Il dit exactement la même chose que dans Propos sur la poésie… (ce qui précède a pu vous le montrer.)
Image du pendule : effets de la poésie : a chaque vers, la signification qui se produit en nous, loin de détruire la forme, la redemande ; Comme si le sens ne trouvait d’autre issue, d’autre expression, d’autre réponse que cette musique même qui lui a donné naissance.  
à Symétrie, égalité d’importance entre forme et fond
à Principe essentiel de la mécanique poétique est cet échange harmonique entre impression et expression.
 

[inutile mais bon :]
« Introduisons ici une petite remarque que j’appellerai « philosophique », ce qui veut dire simplement que nous pourrions nous en passer »
 

Idée/Sensation sont opposées sur un plan temporel :
-         La sensation est toujours actuelle, le présent lui-même se définit par la sensation
-         La pensée est toujours production de choses absentes (prévision, désir, projet…) ;  absentes aussi sur le plan actuel : nous rend indépendant de notre corps dans le présent.
Entre Voix et Pensée, entre Présence et Absence oscille la pendule poétique.
à EN EFFET la valeur d’un poème réside dans l’indissolubilité du son (actuel, sensation) et du sens (intelligible, pensée, absence, abstraction…)
Parait impossible, c’est pourtant l’affaire du poète de nous donner sensation de l’union intime entre la parole et l’esprit, de faire un langage complet.
 

ex : Sois sage, ô ma douleur, et tiens toi plus tranquille
- Paroles agissent sur nous (sans rien nous apprendre) : impression résulte de la musicalité et aussi du rapprochement des significations.
- L’état dans lequel on peut produire ce genre de langage, est rare : car il a contre lui toutes les exigences de la vie, et parce qu’il s’oppose à la simplification grossière des notations verbales.
 

- Mais on a vu que cet état ne suffit pas : à la matière noble (or brut) il faut donner forme (joyaux) et cela demande une technique et un dur labeur.
- Certains, éblouis par le résultat final considèrent le poème comme dû à une sorte prodige=l’inspiration.
- Il y a bien chez le poète une sorte d’énergie spirituelle qui se manifeste en lui et provoque une révélation.
 Encore doit-elle avoir une valeur universelle pour avoir son prix infini dans le domaine poétique (Ce qui vaut pour un seul ne vaut rien : c’est la Loi d’airain de la Littérature)
- Donc le poète est un critique de premier ordre ! Déjà par : travail de l’esprit, lutte contre l’inégalité des moments, hasard des associations, lutte contre la variation et le caractère trompeur et se trompant de l’esprit…
Tout véritable poète est bien plus capable qu’on ne le sait en général de raisonnement juste et de pensée abstraite.
 

-Mais ce n’est pas pour autant qu’on doit chercher sa propre philosophie dans ce qu’il dit : tous ces mots, « problèmes des autres », nous éloignent de nos propres difficultés, de nos étonnements qui ne doivent rien à personne, dont on ressent véritablement et immédiatement le besoin d’approfondir dans son intellect.
- certains poètes ont essayé de se servir du langage poétique pour énoncer des thèses, communiquer des idées abstraites a priori indépendantes de leur forme (De naturarerum)
  MAIS problème : l’attention portée à suivre les idées est en concurrence avec celle qui suit le chant : l’état du lecteur de poème n’est pas l’état du lecteur de pensées.
  CEPENDANT le poète peut avoir sa pensée abstraite propre, sa propre philosophie, qui s’exerce dans son acte de poète.
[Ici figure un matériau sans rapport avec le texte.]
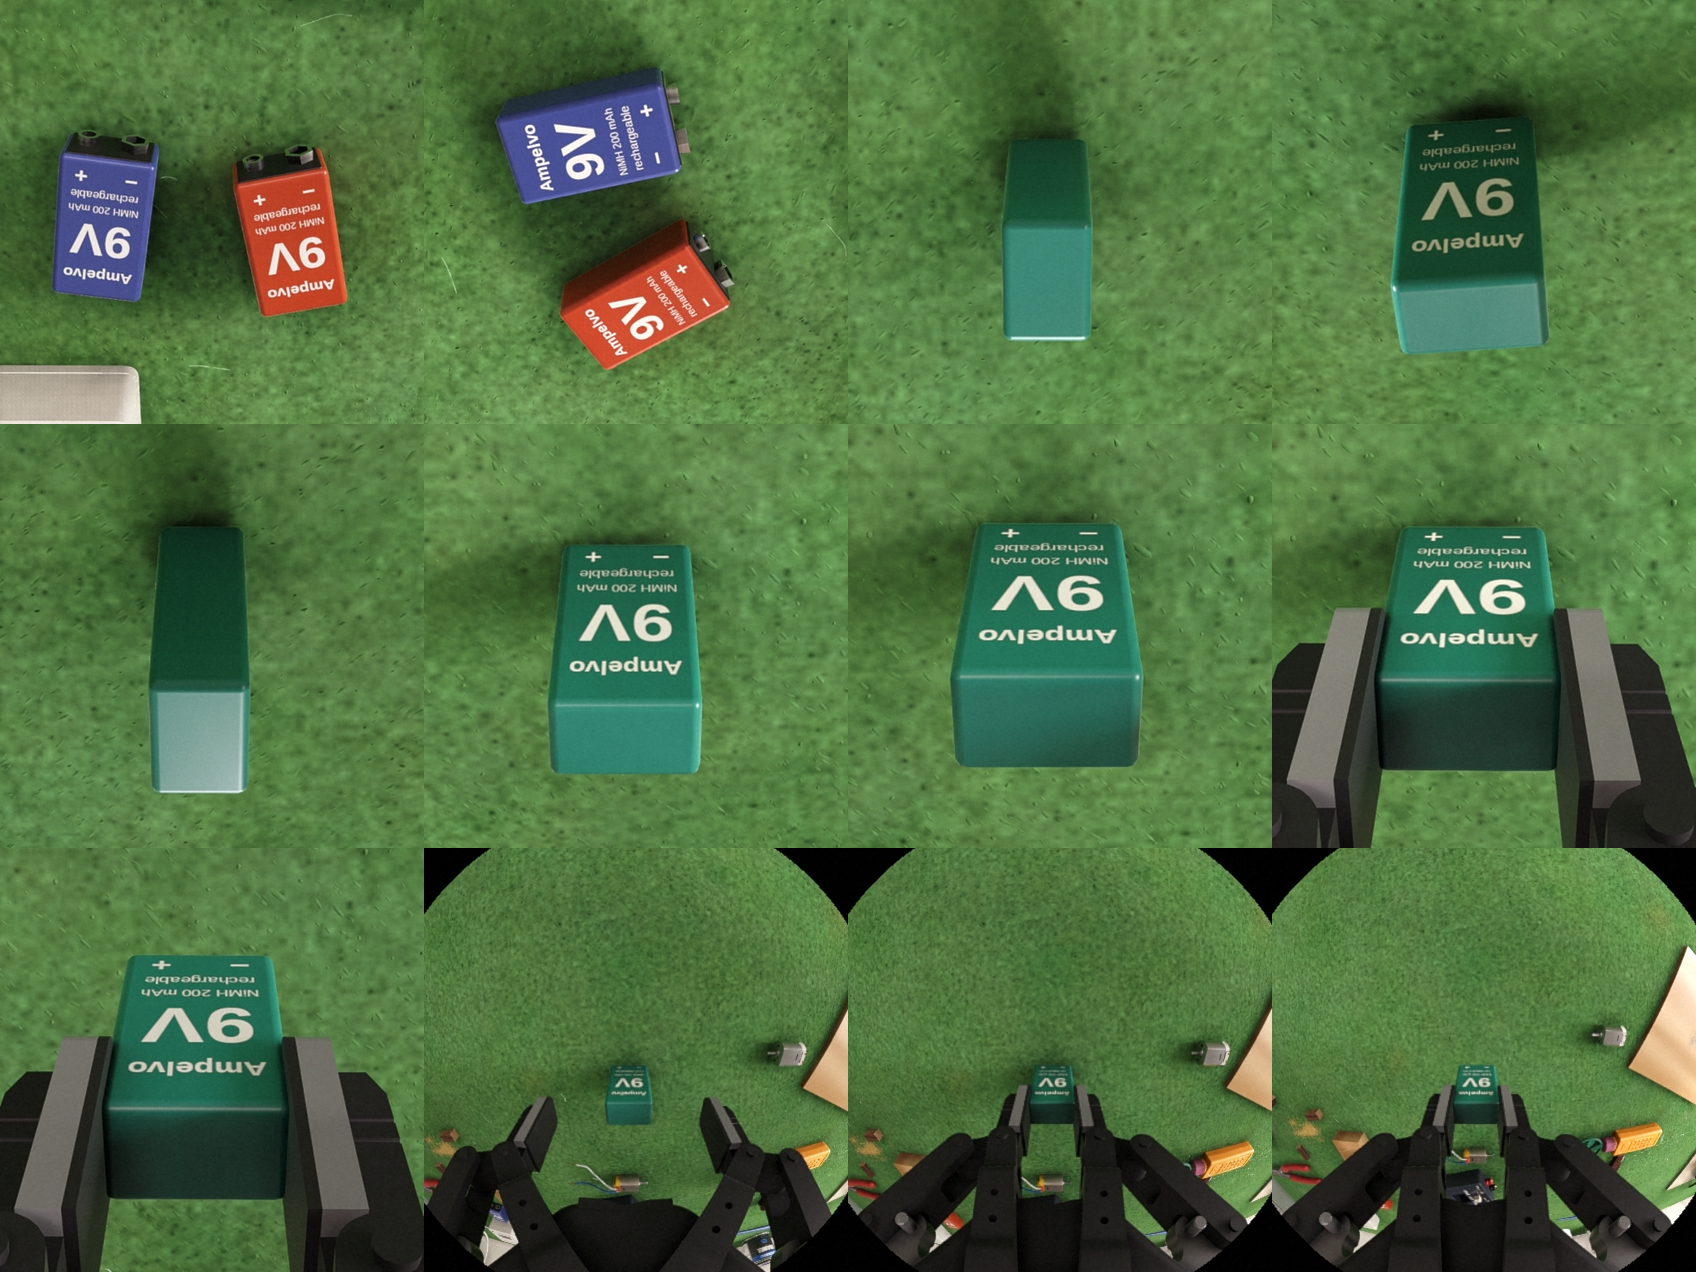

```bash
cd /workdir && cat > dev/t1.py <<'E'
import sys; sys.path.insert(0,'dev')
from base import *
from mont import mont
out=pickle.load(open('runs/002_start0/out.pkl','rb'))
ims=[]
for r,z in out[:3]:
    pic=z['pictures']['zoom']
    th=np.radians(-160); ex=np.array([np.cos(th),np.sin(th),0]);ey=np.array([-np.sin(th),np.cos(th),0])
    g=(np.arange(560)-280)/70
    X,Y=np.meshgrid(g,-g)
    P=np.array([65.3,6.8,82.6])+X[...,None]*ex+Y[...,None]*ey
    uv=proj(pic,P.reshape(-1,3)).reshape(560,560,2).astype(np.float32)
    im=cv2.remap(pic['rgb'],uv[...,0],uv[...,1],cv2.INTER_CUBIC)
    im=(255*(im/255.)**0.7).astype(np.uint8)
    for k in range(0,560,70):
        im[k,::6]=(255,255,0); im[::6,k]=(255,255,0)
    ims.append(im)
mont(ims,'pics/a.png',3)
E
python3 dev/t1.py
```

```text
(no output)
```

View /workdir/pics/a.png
Mais sa réflexion, son travail mental est là pour composer avec cette matière donnée, hasardeuse, non pas avec des idées déjà toutes constituées.
 

« cet ouvrage puissant et parfait qui le transporte dans un monde où les choses et les êtres, les passions et les pensées, les sonorités et les significations procèdent de la même énergie, s’échangent et se répondent selon des lois de résonances exceptionnelles, car ce ne peut être qu’une forme exceptionnelle d’excitation qui réalise l’exaltation simultanée de notre sensibilité, de notre intellect, de notre mémoire et de notre pouvoir d’action verbale, si rarement accordés dans le train ordinaire de notre vie. »
 

A la fin il parle à nouveau de ce dur labeur du poète en prenant ses propres vers comme exemple puis il finit sans nous apprendre grand-chose de plus, par quelques expressions stylées pour dire eh-bah-moi-en-faisant-une-prose-théorique-j’arrive-à-te-caler-des-expressions-poétiques-malgré-moi (« une idée de quelque moi merveilleusement supérieure à Moi » = une idée universelle quoi.)
L’enfermement me rend sarcastique, mais je trouve ce texte super, je vous souhaite de bonnes révisions en pyjama avec du chocolat chaud ou froid, et une petite ballade enneigée parce que C’EST TROP BEAU !!!!!!!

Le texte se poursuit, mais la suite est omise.